Siswa itu hanya tersenyum melihat Hani yang kebingungan.

Tidak lama kemudian, mama Hani datang lengkap dengan dua botol minuman mineral di tangannya. Dia memberikan salah satu botol itu ke Hani. Satunya dia buka penutup botolnya dan memberikannya kepada Siswa itu.

“Ini nak, di minum dulu.”

“Terima kasih tante.”

Mama Hani tersenyum. Siswa itu meminumnya seteguk, kemudian menutup kembali.

“Saya permisi dulu tante.” Ucapnya.

“Loh, istirahat dulu disini ya. Kenapa sih kok buru – buru. Beneran udah gak apa - apa?” Tanya Ratih, Mama Hani khawatir.

“Iya gak papa tante, saya permisi.” Siswa itu langsung beranjak pergi setelah berpamitan dengan Mama Hani.

Sekarang di sana hanya ada Hani dan Mamanya. Mama Hani menatap anaknya heran.

“Kamu kenapa Han?”

“Hmmm. Tadi mah, aku merinding gitu, terus pundak aku rasanya berat ma. Tiba – tiba anak tadi menepuk pundakku. Aku reflek ma, aku banting dia.” Jelas Hani.

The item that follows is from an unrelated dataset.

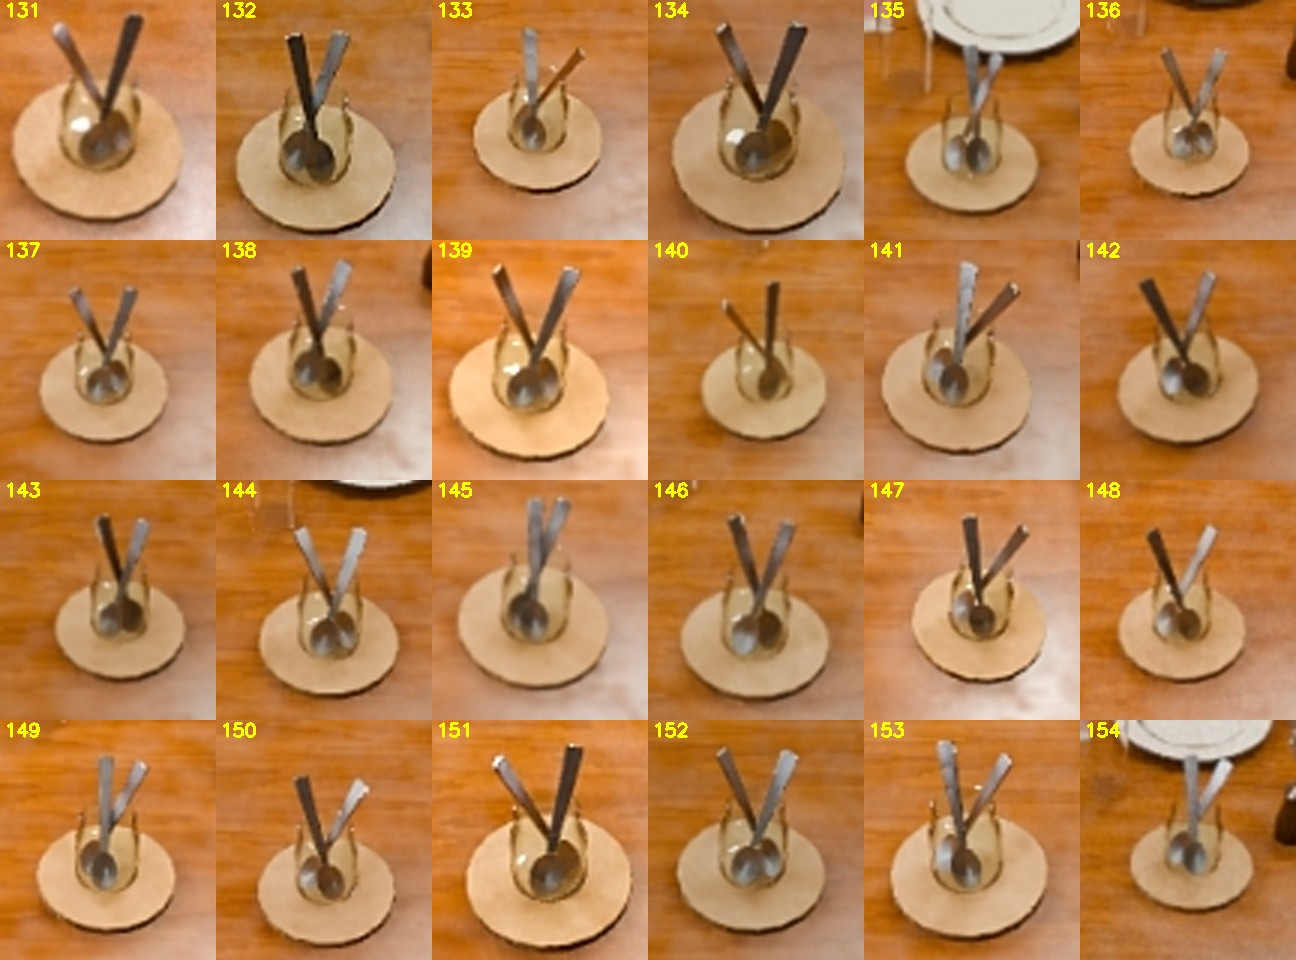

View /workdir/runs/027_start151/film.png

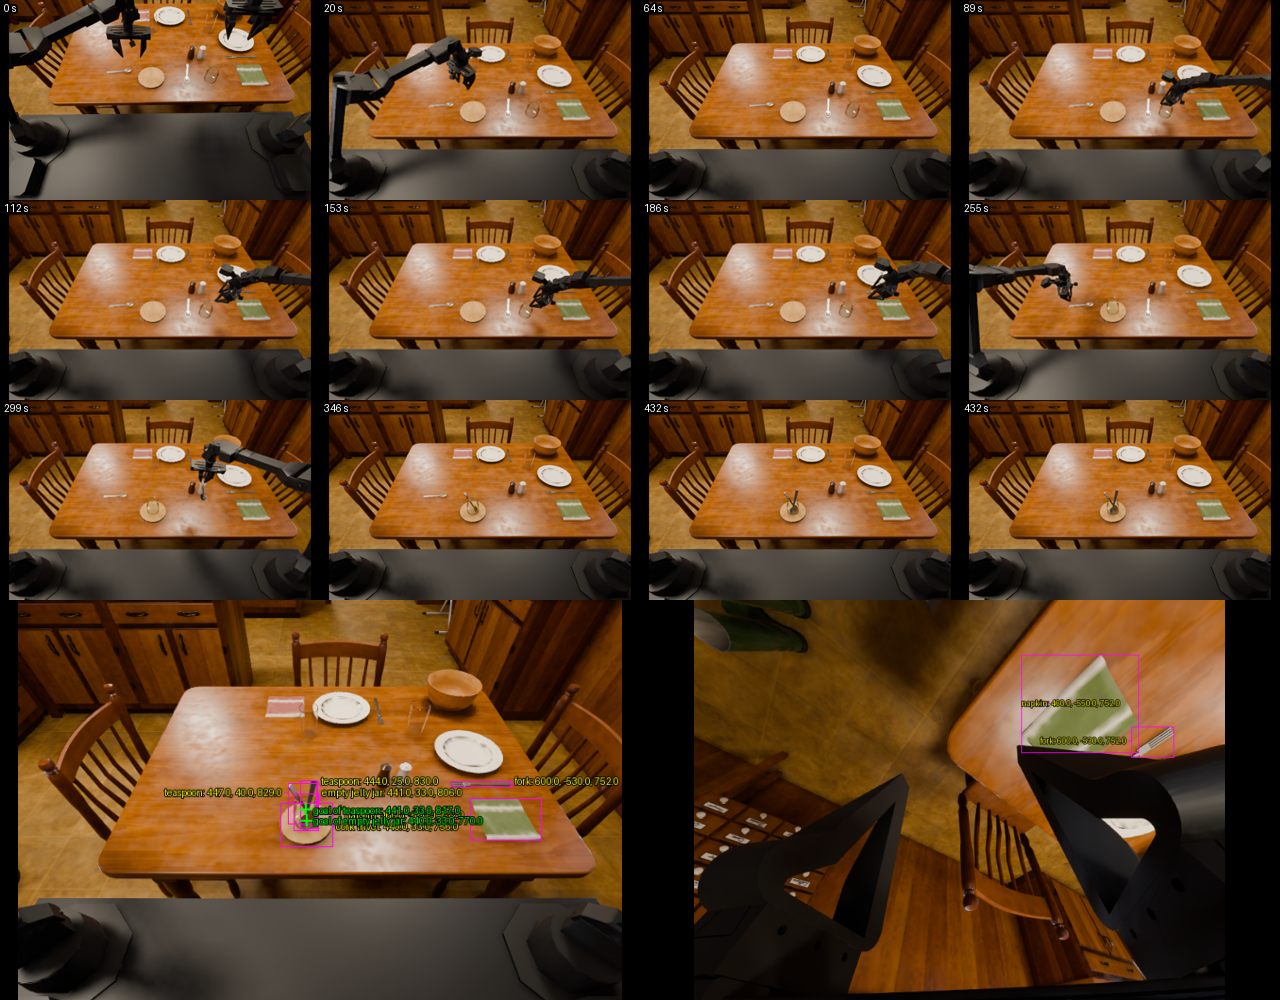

Mama Hani menghembuskan nafas berat. Dia tersenyum tipis mendengar penjelasan anak semata wayangnya itu. Mama Hani hanya bisa pasrah saat itu, dia paham situasi Hani, karena Hani memiliki sixth sense, dia sering merasa terancam tiba – tiba. Kemampuan itu baru saja dia dapatkan. Dia masih belum bisa membedakan mana situasi yang berbahaya karena ulah manusia, atau berbahaya karena ulah makhluk halus.

"Hani sayang, anak mama. Lain kali, kamu harus bisa baca situasi. Pokoknya kamu hati – hati ya pakai ilmu beladiri itu.” Ucap Mama Hani sambil mengelus rambut Hani.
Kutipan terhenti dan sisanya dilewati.